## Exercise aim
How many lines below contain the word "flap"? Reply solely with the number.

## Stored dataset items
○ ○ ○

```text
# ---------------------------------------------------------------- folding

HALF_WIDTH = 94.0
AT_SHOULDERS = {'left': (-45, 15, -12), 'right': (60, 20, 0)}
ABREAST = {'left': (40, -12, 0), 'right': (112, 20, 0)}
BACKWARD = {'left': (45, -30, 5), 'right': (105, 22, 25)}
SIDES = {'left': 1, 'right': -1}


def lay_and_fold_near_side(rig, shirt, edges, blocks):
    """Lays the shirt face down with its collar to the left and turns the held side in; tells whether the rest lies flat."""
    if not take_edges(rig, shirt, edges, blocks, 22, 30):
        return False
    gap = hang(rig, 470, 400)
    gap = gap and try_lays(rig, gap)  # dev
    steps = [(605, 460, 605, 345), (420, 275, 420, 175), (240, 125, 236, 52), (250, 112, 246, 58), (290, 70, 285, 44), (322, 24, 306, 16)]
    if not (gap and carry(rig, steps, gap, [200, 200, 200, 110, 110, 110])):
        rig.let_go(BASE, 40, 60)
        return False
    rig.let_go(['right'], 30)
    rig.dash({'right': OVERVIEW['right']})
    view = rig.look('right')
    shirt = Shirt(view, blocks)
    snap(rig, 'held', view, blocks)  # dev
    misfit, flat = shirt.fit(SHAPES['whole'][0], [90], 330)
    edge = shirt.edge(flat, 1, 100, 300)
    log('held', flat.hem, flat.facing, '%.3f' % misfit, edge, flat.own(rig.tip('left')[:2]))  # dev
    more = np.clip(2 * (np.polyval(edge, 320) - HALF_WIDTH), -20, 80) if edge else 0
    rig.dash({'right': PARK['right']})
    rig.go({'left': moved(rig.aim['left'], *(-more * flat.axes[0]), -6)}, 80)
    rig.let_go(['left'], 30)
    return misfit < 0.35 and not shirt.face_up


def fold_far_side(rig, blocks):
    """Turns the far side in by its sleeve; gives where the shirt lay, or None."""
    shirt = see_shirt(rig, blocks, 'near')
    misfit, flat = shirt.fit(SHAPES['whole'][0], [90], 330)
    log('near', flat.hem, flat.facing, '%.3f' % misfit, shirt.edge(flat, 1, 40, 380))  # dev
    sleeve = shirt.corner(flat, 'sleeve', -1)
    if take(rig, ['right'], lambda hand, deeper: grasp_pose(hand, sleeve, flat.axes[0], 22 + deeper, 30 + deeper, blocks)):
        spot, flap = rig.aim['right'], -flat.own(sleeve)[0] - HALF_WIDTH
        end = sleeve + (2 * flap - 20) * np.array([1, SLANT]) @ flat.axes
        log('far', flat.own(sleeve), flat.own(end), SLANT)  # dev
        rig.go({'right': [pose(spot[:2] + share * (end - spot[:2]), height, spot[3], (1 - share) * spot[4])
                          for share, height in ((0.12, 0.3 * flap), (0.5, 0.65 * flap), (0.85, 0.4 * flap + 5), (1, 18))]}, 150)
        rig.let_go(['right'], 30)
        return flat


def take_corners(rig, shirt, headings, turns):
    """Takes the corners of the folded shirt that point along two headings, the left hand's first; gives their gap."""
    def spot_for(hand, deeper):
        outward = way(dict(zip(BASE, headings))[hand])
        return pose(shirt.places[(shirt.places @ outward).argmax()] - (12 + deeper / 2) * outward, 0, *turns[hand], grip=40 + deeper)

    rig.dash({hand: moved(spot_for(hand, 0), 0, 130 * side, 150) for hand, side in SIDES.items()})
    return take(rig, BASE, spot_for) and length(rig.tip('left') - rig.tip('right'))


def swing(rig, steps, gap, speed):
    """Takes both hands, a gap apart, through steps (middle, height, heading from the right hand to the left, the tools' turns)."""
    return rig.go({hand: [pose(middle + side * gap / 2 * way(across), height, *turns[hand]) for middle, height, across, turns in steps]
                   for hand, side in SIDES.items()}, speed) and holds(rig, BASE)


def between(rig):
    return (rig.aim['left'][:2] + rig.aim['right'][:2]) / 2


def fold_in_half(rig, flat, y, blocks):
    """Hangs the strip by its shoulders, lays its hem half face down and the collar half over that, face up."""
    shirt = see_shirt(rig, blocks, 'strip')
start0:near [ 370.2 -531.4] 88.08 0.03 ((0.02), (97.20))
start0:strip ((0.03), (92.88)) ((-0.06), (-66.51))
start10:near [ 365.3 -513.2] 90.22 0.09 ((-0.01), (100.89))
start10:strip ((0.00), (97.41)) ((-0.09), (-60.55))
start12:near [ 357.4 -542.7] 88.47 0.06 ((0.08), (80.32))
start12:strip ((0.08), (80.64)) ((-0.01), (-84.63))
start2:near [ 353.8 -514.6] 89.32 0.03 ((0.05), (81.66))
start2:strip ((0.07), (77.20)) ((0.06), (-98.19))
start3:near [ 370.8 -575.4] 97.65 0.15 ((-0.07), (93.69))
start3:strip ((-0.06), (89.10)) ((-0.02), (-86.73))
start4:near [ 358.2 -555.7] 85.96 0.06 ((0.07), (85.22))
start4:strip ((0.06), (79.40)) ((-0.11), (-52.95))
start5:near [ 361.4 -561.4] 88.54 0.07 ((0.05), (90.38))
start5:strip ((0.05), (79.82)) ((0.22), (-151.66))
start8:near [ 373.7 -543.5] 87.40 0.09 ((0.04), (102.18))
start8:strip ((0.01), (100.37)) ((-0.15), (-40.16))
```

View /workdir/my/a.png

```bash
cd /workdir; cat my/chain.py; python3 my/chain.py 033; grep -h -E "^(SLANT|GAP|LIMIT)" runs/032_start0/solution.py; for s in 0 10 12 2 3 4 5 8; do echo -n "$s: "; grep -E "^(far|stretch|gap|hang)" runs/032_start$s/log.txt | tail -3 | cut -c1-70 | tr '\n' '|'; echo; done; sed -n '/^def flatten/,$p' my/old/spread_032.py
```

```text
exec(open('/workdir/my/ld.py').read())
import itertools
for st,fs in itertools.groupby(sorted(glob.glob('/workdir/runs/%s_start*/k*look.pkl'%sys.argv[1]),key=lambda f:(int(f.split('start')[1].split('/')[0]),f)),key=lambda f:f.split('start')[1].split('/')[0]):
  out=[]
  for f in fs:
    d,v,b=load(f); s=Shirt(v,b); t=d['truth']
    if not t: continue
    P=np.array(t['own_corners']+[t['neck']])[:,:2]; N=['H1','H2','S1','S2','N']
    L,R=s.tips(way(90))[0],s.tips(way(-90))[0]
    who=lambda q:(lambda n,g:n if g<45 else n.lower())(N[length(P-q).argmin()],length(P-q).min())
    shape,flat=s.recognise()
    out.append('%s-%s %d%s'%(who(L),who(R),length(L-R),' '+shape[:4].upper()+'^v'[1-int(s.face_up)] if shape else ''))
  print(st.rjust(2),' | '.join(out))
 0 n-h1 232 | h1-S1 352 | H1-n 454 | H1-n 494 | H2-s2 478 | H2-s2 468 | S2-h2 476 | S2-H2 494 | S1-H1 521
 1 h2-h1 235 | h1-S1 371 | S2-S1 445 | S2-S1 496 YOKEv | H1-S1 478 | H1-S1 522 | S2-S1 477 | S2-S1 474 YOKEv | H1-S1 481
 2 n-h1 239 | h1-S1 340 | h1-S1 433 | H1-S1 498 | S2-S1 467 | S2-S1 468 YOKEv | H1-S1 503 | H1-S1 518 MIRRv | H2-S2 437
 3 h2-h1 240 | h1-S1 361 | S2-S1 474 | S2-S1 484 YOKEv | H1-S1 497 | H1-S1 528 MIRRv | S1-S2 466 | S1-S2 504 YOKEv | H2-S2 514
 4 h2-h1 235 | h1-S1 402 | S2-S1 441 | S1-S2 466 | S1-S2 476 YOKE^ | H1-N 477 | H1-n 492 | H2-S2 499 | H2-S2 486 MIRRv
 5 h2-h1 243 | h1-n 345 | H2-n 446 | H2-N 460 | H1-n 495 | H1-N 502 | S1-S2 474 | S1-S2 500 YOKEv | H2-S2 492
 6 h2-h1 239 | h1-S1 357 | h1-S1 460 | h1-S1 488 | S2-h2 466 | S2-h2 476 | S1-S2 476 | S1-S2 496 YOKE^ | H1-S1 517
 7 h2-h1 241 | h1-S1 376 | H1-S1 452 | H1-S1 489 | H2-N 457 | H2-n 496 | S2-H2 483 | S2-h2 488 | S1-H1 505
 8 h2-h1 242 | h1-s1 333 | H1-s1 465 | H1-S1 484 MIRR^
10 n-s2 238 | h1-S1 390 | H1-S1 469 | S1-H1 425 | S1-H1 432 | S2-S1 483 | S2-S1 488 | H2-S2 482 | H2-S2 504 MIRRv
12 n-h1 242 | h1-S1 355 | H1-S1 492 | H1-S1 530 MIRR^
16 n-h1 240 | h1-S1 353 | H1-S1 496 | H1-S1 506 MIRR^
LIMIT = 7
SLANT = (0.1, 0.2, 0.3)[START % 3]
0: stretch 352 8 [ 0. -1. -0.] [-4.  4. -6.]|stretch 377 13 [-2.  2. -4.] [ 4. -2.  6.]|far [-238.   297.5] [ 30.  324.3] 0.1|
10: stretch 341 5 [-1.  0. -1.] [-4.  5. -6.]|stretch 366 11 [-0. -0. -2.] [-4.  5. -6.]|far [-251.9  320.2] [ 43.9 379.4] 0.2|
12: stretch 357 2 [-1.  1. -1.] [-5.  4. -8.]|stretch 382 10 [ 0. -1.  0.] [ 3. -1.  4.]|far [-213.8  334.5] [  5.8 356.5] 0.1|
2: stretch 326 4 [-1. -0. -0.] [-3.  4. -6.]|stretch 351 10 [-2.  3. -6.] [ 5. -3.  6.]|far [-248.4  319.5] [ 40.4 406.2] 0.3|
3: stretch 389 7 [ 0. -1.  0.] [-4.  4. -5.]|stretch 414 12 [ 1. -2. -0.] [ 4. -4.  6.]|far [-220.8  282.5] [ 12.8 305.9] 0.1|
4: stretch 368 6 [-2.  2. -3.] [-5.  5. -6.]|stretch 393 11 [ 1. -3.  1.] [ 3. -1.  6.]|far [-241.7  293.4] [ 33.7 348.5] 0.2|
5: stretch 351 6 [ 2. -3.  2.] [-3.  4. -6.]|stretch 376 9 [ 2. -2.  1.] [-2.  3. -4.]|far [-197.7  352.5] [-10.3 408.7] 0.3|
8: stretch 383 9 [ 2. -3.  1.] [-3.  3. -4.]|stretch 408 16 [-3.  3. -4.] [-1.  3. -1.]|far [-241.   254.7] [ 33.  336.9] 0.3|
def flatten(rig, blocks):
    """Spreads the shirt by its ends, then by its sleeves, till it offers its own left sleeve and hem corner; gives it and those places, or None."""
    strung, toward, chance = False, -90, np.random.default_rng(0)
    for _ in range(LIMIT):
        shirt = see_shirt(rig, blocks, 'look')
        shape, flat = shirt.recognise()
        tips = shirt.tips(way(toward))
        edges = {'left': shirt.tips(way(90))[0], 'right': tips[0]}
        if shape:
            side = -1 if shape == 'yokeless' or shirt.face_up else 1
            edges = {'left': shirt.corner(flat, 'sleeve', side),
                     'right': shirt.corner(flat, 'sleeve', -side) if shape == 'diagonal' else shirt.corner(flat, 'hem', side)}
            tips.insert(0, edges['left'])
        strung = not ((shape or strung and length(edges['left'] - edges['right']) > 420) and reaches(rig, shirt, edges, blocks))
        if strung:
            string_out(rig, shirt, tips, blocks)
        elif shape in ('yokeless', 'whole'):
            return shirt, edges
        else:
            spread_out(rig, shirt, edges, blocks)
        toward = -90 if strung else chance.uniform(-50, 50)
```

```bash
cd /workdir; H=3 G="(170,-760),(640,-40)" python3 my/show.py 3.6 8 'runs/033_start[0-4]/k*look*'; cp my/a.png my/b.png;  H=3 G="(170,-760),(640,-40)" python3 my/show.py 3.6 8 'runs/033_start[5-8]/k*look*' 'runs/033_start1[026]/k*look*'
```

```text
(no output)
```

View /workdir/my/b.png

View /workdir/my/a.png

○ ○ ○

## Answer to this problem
3